Based on review of the dockets of nearly 7700 closed civil cases in eight federal district courts, the study examines statistical correlations between the overall time to disposition of a case and the presence and timing of typical events in the course of litigation (such as a Rule 16 conference, discovery disputes, and motion practice). It also sets out descriptive statistics concerning the use of scheduling conferences, discovery and dispositive motions, and extensions of time. The study concludes with a discussion of non-quantitative factors that may affect case processing, including local legal culture, public reporting of caseflow management data, and judicial leadership.

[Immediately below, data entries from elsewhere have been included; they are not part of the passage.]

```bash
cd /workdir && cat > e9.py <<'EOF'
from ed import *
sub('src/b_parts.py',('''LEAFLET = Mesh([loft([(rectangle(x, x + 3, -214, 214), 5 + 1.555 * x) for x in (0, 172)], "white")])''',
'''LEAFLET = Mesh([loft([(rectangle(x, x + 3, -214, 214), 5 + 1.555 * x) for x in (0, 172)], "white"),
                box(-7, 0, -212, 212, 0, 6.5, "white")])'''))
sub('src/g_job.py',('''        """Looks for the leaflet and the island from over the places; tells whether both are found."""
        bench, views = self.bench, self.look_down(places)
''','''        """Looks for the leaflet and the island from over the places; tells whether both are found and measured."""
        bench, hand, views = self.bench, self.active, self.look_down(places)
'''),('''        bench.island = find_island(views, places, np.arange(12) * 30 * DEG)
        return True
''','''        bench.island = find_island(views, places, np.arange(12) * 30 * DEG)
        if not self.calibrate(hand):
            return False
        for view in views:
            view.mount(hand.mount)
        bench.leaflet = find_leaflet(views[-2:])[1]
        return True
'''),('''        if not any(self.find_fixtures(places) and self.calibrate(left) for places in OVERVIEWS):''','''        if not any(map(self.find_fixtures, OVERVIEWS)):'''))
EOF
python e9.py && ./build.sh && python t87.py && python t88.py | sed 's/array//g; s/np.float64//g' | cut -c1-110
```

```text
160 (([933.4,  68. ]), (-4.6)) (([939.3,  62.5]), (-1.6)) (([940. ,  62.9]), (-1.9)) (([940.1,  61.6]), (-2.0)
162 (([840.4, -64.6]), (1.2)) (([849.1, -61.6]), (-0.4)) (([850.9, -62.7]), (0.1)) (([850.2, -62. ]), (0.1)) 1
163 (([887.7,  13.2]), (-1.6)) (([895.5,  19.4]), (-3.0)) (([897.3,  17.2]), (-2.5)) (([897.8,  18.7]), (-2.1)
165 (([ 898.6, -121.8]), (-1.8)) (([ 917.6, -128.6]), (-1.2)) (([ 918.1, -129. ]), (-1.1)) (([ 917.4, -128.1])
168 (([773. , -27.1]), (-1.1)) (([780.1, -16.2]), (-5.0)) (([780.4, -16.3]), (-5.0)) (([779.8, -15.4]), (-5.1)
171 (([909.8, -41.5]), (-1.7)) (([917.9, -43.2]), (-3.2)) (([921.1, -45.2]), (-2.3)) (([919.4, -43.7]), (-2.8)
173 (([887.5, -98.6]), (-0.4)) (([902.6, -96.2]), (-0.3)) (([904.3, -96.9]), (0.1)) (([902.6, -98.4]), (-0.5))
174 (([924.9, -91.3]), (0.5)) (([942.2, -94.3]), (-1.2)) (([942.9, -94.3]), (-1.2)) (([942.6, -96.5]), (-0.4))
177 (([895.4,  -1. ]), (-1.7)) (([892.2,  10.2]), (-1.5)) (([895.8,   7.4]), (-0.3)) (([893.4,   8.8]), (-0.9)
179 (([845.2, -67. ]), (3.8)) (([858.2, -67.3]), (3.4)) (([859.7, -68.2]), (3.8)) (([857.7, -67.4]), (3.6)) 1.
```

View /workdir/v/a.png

The entire article can be found here.

February 4, 2009 | Permalink | Comments (0) | TrackBack (0)

Tuesday, February 3, 2009

Congress and Standing

Professor Michael E. Solimine from the University of Cincinnati has posted a paper on SSRN that he contributed to a recent symposium on "Access to the Courts in the Roberts Era."  The article, Congress, Separation of Powers, and Standing, is forthcoming in Volume 59 of the Case Western Reserve Law Review.  This abstract follows:

Plaintiffs must satisfy certain standing requirements before they may bring a civil action in federal court. Typically a plaintiff must have been injured in particular way, the injury was caused by the defendant's conduct, and it is capable of being redressed by the relief granted by the court. This article, a contribution to a symposium on "Access to the Courts in the Roberts Era," revisits these requirements in light of (1) several cases decided in the early years of the Roberts Court, (2) the new members of the Court, and (3) the considerable and continuing scholarly debate over the role of Congress in statutorily providing for Congress.

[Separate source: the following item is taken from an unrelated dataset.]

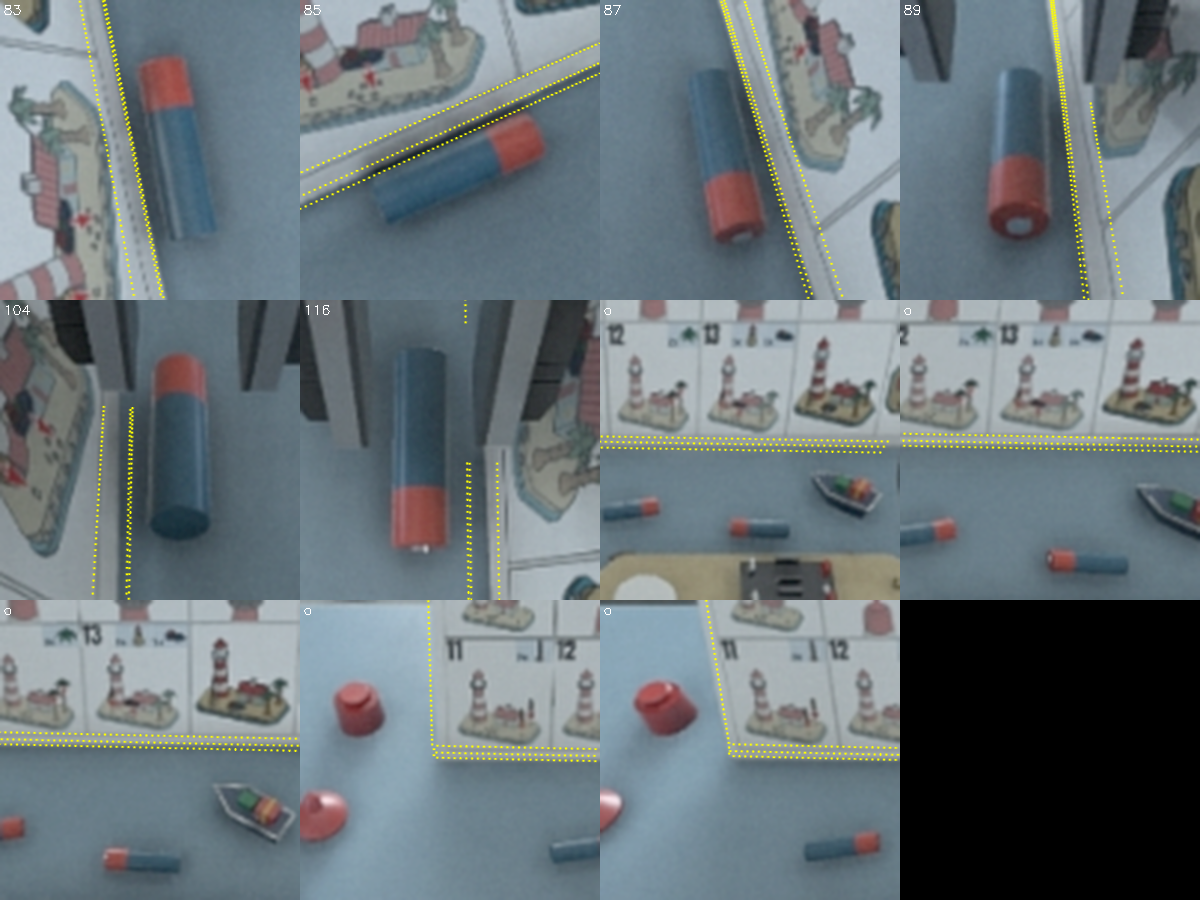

Part II of the article briefly sets out the standing requirements. Part III addresses the views on standing of the most recent additions to the Court, Chief Justice John Roberts and Associate Justice Samuel Alito, before they joined the Court. Part IV addresses, in three sections, the standing decisions of the initial Terms of the Roberts Court. The first section of that part discusses and dismisses the utility of a purely originalist approach to determining standing. The second section discusses recent cases which have addressed the limitations separation of powers concerns place on standing sought by taxpayers, or by states as plaintiffs. The third section considers from various perspectives the role of Congress in providing for standing by statute, and the appropriate response of federal courts in applying those statutes. The article concludes in Part V by addressing the likely future of standing in the Roberts Court and in the Obama Presidency.